Eric Betz: One Freaky Dude

Written by Elise Glaser

In 2004 at a high school in Crothersville, Ind. a spread featured in the yearbook entitled “Body Decorations” incited an uproar amongst members of the school board. The spread was dedicated to students’ and teachers’ tattoos and piercings. The same year, in Henry County, Ga. a teenage boy was given in-school suspension for a month for violating the dress code by showing up to school sporting eyebrow, nose, labret, and tongue piercings. His mother ended up homeschooling him following the incident.

Photo by Phillip Engh

13 years later, the attitude towards piercings is dramatically different. If you take a look around the Colorado College campus, it appears that many people have something pierced, whether it be their earlobes, cartilage, nose, eyebrow, or some other body part. Piercing is a popular form of self-expression among teens and young adults in this day and age. CC students comprise a portion of the customer base for tattoo and piercing venues in Colorado Springs, including a purple house on Platte Avenue called Freaky’s.

Freaky’s is quite the sight inside and out. Giant pieces of jewelry hang from the purple porch, including hoops, industrials, and septum rings. Inside, visitors are greeted by an impressive display of smoking devices and friendly employees. The artistry takes place upstairs, where a black reclining chair sits surrounded by all sorts of tools for piercing and tattooing. The owner of the shop, Eric Betz, waits at the top of the stairs to greet those who make it beyond the entry. Betz has been in the piercing industry for about 16 years. He spent most of his time working in New York, but came to Colorado Springs for two primary reasons:  “This city doesn’t really have a lot of regulations, so a lot of jackasses tend to work around here.” Betz explained, “I kind of want to be the antidote to all of that.” His second reason: “It’s pretty here.”

Betz became interested in piercing at a young age, mainly due to his mother. “My mom used to take me to tattoo shops my whole life,” he said. “I probably was in the first one that I was ever in when I was like five or six. She’d take me while she would get tattooed and it kept going on from there.” Although Betz initially wanted to be a nurse, he instead opted for piercing because it is still something of a medical practice, but “without all the trauma and drama.” When he was 16 years old, Betz watched people get piercings. A year later, he started piercing his friends, and the rest is history. When Betz first started 15 years ago, he owned the only tattoo and piercing shop in town. Betz said that he would occasionally get visitors who criticized his shop for “performing the devil’s work.” One particular incident stood out above the rest: “I had a lady try to curse us once,” Betz recalled. “She came in the day before and tried to yell something at us. We came in the next day and there was a baby shoe at our door. We picked it up and these Viking rune stones fell out of it. We asked a few people and turns out, she had put a curse on us.”

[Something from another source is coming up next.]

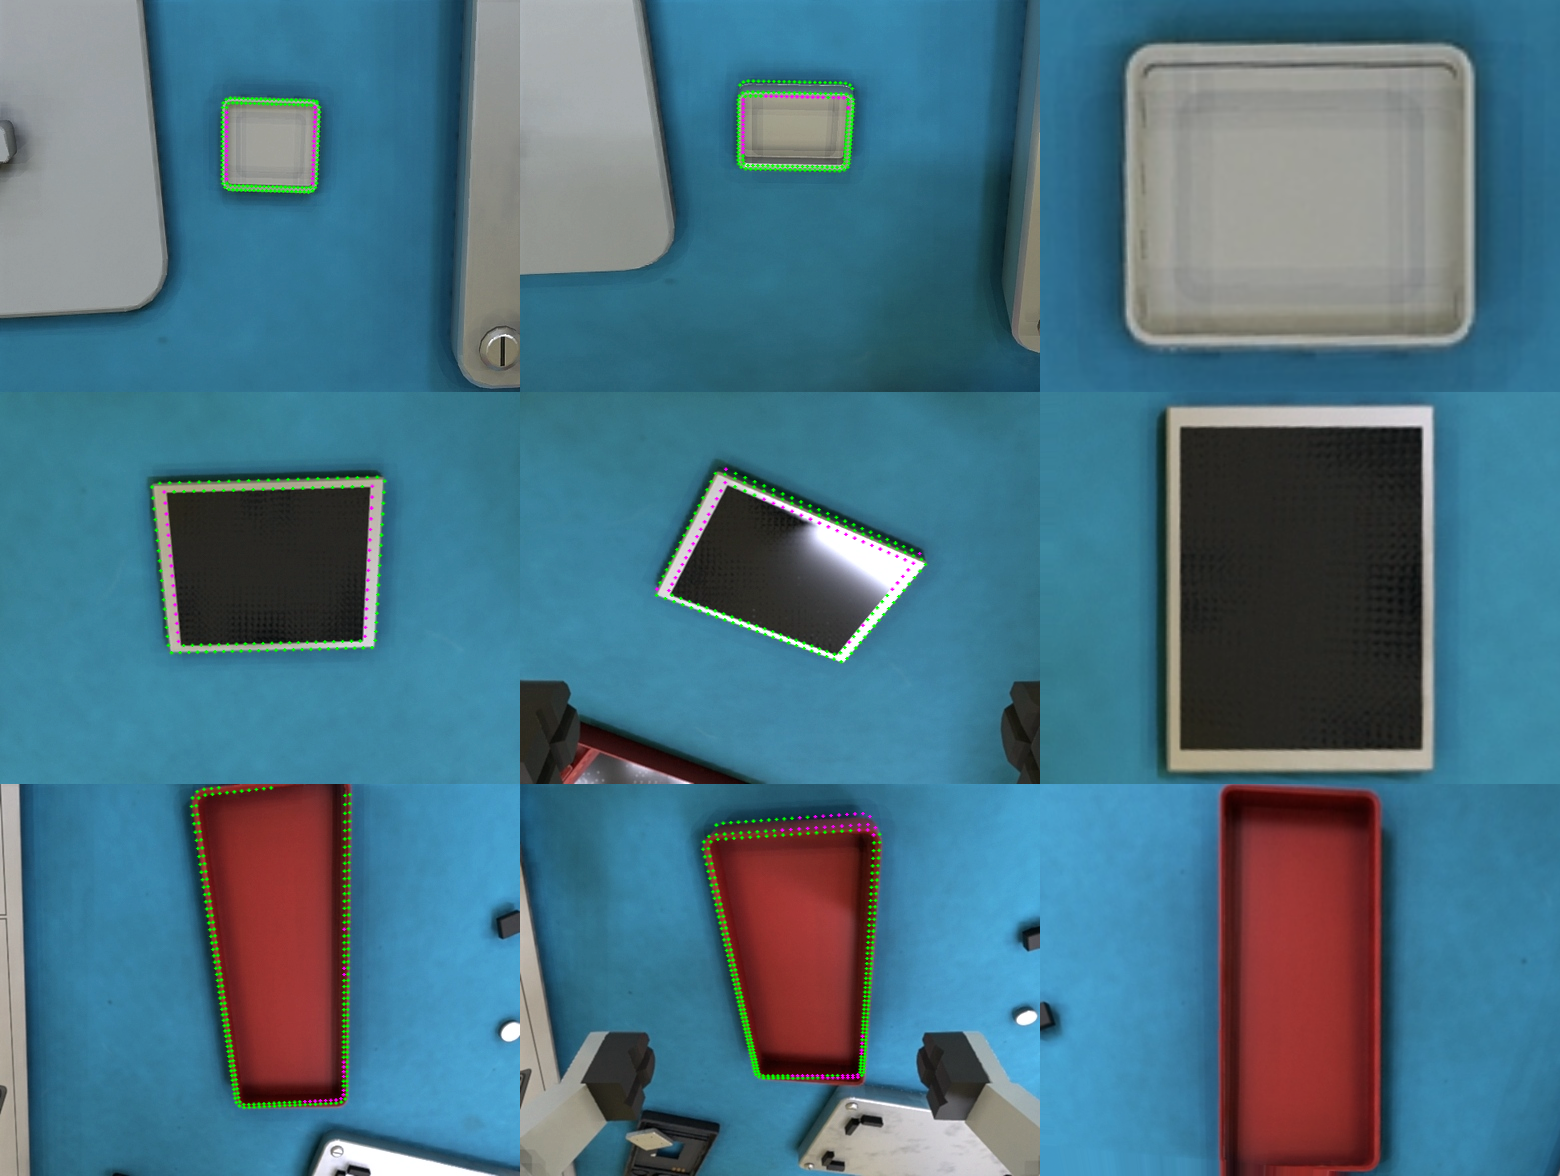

Although it seems to be common these days, having piercings is still problematic for some people. Betz noticed that the Colorado Springs community tends to be more conservative than some of the others he has encountered. “I have noticed that religious things end up becoming a big influence on a lot of people, or at least that’s my opinion,” he said. He claims that passages in the Bible, like 1 Corinthians 6:19, which states that the body is a temple, have deterred some Christians from getting tattoos and piercings. The Torah similarly bans marking one’s body in Leviticus 19:28.

Cartoon by Caroline Li

Public perception of piercings has also played a huge part in the success of Betz’s business. One of the biggest misconceptions about his work is that, “people with tattoos and piercings are drug addicts, criminals, that whole deal,” Betz said. He disagrees with this perception. “Honestly, most of the people I encounter are professional people,” he explained. “I mean I’ve pierced doctors and lawyers. One of those lawyers is a judge now. I’ve pierced people from every spectrum.” Companies like Target and Progressive, who no longer ban piercings and tattoos in their employee dress codes, are helping to back up this claim. “You’re seeing bigger companies just relax because in 20 years from now if they start putting those regulations on people, they aren’t going to have a workforce,” Betz said.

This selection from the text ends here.